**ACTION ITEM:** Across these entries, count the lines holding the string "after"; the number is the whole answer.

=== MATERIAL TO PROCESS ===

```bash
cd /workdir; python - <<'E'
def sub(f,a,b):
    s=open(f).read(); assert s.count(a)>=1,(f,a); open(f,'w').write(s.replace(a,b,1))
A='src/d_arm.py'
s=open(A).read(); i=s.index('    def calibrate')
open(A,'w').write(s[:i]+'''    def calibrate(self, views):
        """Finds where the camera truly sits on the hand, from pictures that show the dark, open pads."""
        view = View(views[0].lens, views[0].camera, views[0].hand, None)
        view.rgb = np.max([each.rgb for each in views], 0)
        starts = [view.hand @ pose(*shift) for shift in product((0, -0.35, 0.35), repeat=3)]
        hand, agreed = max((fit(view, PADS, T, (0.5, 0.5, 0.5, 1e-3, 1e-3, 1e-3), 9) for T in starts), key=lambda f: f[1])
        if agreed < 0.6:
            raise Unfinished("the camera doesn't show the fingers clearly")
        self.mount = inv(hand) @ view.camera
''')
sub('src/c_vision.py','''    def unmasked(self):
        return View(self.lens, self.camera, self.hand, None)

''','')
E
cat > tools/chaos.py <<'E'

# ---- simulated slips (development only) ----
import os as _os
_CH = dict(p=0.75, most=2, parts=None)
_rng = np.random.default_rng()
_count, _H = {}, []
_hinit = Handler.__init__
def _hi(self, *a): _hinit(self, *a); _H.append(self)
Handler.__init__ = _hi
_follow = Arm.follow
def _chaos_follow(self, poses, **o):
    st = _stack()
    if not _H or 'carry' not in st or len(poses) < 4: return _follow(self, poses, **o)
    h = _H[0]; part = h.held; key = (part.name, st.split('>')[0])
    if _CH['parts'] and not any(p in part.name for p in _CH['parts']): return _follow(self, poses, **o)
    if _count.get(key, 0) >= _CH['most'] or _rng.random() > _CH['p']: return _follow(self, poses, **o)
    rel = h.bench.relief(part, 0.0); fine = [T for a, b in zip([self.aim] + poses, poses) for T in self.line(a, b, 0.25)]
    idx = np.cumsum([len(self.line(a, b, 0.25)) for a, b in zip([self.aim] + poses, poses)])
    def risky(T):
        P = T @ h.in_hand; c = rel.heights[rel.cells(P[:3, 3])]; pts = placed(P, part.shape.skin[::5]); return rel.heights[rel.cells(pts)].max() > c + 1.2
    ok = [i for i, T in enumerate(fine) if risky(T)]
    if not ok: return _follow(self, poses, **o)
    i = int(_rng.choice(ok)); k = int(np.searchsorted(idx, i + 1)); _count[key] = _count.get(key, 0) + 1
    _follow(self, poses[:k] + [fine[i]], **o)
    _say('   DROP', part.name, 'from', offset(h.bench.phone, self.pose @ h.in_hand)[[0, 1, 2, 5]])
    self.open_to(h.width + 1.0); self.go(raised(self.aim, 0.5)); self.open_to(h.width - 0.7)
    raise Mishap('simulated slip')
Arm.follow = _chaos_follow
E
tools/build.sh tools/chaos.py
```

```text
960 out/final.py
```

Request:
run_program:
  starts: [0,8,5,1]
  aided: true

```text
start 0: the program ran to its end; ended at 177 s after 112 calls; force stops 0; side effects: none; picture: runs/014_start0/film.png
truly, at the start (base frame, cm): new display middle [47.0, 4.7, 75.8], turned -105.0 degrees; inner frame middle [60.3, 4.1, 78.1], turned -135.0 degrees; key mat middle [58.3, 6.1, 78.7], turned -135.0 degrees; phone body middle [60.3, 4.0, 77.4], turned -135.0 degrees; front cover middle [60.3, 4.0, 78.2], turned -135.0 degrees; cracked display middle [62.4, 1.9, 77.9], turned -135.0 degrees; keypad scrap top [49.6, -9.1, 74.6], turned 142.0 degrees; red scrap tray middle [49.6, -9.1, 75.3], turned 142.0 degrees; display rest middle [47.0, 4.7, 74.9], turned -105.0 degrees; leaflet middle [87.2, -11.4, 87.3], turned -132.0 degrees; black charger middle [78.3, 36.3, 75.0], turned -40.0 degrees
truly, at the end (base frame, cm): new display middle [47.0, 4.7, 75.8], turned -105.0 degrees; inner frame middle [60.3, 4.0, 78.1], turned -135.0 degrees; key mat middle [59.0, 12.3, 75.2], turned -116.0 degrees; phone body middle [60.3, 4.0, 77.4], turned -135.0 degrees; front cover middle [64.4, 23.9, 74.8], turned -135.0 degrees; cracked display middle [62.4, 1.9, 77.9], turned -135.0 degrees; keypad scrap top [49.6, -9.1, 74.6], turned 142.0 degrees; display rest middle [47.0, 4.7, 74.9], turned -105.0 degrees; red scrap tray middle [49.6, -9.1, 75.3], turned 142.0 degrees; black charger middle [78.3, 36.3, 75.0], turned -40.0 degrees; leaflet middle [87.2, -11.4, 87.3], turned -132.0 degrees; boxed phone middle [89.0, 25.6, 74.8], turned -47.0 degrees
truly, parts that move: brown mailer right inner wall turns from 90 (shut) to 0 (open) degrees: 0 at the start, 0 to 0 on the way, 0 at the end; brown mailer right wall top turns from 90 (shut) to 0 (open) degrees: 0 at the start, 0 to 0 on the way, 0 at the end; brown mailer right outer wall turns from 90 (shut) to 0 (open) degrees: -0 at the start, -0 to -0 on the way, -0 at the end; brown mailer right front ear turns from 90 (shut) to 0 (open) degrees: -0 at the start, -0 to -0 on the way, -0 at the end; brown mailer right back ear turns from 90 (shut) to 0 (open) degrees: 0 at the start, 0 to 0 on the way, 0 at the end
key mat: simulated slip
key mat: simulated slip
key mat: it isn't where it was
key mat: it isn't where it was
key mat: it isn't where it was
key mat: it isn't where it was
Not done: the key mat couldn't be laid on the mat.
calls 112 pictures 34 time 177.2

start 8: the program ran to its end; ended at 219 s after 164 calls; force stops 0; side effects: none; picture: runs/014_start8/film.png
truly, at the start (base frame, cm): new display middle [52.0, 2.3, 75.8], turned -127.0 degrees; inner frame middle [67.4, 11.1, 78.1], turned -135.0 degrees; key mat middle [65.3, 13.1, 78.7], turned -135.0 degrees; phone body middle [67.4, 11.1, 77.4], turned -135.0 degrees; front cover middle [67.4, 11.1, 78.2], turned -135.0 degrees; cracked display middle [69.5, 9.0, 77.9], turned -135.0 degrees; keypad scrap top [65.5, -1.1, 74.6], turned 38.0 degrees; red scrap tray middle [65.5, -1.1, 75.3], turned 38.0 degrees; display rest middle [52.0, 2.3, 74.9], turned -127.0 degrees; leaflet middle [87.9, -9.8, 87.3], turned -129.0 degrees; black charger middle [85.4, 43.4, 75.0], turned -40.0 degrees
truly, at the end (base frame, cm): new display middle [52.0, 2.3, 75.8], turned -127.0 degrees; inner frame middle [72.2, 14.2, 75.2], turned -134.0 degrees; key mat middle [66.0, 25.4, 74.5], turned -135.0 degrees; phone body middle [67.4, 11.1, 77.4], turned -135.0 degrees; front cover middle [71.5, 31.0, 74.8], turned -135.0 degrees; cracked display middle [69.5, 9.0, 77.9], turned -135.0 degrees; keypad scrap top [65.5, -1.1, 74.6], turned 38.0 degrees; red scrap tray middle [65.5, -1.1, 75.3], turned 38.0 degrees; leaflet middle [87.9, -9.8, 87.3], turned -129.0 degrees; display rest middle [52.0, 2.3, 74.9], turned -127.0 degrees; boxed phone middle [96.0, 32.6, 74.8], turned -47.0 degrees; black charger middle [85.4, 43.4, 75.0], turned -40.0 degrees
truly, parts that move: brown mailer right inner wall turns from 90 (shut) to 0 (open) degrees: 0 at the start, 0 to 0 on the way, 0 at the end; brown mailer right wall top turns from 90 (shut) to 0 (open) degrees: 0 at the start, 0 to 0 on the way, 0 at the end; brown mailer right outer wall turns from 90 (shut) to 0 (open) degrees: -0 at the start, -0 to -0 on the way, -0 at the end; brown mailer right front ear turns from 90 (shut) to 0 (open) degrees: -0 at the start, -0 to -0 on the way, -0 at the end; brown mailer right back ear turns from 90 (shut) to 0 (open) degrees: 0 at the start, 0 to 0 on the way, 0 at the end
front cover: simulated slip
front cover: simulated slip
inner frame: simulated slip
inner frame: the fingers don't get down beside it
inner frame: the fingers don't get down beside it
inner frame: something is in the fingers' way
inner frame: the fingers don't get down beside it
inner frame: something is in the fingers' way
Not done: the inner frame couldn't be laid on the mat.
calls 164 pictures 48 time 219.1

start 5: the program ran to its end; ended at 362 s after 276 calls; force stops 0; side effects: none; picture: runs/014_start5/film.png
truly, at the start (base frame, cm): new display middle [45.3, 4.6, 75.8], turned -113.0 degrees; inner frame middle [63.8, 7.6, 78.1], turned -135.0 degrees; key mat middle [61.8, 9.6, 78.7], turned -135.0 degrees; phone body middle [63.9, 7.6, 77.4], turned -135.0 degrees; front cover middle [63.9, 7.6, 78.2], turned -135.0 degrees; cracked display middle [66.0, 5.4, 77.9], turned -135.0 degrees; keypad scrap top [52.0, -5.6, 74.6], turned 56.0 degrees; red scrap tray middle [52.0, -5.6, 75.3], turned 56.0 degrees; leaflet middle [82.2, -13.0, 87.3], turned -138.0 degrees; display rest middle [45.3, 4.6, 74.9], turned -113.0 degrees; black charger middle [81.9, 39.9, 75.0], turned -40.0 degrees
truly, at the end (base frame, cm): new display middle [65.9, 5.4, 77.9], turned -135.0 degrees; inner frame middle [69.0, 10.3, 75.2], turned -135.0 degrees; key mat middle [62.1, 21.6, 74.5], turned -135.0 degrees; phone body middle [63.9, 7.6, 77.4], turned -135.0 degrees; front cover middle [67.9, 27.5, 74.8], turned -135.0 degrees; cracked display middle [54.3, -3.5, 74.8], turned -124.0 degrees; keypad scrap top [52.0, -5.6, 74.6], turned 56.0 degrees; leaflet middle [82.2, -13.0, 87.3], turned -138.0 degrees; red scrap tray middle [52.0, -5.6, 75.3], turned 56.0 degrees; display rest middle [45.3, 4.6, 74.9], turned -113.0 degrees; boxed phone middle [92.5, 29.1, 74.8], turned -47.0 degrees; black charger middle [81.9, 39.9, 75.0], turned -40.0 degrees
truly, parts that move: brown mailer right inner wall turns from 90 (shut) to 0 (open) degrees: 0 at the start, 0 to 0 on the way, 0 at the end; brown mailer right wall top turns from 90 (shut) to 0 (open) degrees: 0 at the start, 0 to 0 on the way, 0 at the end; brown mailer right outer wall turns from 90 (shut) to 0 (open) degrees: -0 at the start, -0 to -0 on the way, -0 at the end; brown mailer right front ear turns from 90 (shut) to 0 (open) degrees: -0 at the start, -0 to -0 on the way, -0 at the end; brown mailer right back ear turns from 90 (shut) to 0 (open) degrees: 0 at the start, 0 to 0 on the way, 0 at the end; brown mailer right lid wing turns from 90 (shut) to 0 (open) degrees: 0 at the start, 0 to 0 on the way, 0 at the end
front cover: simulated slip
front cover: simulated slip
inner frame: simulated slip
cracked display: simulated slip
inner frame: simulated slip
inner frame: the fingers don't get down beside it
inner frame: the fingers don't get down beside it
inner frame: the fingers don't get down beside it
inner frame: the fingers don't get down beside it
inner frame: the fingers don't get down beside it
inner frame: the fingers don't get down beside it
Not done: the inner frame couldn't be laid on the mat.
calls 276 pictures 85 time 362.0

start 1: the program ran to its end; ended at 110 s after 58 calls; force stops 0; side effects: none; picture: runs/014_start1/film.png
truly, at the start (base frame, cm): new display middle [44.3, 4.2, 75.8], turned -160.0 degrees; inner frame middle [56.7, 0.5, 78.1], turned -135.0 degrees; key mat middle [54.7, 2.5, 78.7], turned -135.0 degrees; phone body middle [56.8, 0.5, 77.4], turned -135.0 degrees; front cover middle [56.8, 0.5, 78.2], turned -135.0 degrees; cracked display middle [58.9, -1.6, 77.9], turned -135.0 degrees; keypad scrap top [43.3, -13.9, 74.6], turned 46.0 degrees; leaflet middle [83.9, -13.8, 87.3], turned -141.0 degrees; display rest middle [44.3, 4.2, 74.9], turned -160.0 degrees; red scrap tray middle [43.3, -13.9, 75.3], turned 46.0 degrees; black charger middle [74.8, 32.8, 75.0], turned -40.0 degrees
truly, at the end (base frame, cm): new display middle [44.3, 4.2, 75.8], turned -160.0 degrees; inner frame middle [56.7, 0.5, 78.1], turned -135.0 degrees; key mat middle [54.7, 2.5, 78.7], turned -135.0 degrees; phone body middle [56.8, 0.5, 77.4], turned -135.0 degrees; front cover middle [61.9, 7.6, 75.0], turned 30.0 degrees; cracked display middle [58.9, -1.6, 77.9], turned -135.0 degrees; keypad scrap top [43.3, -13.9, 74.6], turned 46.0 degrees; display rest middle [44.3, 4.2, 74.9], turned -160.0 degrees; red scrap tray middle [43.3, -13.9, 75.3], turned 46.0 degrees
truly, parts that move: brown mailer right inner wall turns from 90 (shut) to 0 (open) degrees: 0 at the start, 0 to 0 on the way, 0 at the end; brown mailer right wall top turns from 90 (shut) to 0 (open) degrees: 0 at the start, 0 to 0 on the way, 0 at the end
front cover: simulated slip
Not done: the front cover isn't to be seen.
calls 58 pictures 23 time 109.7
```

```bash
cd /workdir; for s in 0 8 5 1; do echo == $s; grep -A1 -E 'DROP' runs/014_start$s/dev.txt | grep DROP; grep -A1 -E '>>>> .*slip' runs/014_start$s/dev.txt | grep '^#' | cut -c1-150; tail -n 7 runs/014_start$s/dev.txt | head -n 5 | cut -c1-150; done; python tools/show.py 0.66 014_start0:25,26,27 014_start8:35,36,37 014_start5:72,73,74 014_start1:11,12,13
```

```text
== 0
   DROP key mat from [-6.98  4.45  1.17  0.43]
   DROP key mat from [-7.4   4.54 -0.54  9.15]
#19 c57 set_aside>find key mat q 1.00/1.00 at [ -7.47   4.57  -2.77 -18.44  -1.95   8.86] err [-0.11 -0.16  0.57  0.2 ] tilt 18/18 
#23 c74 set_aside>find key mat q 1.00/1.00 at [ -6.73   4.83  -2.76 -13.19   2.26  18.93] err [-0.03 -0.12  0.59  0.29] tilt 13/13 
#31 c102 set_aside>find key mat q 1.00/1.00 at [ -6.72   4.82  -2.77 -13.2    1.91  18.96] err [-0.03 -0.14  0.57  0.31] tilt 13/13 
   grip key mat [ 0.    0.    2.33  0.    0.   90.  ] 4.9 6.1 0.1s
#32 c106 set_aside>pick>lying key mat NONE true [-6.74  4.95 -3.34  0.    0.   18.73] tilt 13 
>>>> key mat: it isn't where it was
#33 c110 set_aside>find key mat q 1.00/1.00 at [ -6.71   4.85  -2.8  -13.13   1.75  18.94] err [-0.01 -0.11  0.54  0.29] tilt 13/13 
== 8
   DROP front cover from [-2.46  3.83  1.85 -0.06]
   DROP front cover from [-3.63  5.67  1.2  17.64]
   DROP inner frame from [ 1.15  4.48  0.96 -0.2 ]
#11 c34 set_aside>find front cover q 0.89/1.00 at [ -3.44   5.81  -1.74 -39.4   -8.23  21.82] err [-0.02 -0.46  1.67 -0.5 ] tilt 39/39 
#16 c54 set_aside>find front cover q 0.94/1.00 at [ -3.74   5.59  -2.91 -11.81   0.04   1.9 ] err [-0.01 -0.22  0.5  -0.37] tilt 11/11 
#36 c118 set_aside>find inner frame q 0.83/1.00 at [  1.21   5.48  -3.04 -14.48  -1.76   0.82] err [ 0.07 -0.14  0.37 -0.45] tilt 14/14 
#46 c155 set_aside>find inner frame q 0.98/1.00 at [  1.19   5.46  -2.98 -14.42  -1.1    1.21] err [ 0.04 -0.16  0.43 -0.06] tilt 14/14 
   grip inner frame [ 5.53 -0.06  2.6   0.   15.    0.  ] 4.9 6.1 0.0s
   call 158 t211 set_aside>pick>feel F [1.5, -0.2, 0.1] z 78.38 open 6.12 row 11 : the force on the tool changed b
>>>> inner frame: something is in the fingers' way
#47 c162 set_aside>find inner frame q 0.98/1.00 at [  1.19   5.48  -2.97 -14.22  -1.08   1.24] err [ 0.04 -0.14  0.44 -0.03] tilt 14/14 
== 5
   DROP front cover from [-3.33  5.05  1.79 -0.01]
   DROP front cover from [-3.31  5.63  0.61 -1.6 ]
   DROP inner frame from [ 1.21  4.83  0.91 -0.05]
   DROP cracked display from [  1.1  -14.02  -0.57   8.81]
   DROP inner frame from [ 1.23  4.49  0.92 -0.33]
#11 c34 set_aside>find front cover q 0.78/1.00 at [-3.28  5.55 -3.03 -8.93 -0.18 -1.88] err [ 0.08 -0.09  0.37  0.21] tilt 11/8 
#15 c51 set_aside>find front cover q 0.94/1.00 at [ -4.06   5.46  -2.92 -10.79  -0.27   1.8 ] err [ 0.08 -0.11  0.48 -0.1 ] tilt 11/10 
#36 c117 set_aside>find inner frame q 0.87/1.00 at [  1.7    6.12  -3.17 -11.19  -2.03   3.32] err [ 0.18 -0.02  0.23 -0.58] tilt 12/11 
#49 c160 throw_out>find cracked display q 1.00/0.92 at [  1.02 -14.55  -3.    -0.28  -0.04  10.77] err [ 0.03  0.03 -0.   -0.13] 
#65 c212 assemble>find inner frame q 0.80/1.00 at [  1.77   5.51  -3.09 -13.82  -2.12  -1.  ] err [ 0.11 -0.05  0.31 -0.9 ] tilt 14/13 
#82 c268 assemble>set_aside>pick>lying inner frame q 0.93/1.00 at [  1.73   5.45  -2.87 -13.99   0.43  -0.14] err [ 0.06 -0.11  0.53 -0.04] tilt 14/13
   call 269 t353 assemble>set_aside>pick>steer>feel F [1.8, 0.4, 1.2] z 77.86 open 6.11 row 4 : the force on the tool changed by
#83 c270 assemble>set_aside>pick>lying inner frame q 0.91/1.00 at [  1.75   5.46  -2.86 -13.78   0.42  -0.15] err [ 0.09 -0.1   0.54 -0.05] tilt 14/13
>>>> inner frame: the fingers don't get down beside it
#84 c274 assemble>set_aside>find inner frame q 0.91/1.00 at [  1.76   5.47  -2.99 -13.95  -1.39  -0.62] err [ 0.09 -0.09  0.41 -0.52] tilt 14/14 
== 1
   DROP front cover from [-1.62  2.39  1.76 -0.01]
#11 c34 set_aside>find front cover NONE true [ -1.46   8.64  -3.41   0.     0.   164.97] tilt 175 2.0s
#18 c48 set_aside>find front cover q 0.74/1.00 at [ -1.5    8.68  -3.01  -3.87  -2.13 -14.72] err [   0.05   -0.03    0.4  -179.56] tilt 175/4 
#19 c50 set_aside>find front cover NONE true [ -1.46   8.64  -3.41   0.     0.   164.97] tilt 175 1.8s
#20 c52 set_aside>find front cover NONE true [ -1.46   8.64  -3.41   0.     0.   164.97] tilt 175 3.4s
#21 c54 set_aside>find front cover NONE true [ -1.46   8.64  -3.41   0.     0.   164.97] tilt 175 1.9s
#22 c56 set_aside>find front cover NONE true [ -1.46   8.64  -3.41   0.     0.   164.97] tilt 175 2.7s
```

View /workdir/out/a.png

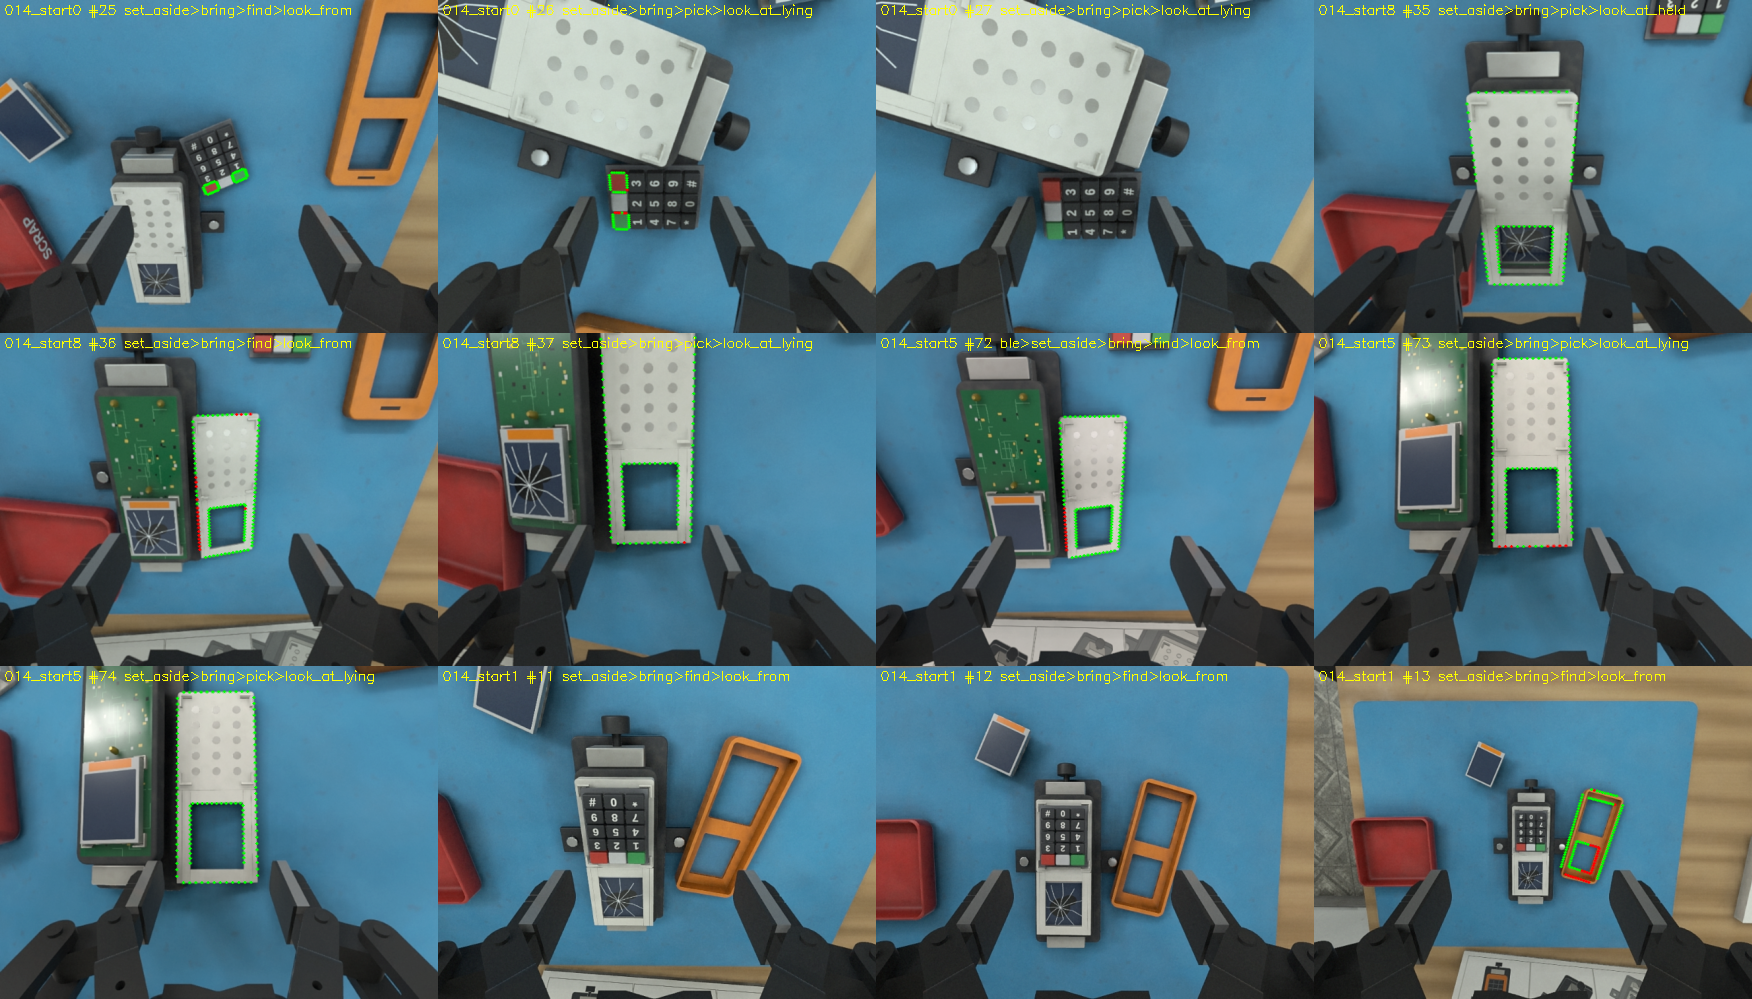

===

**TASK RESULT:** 4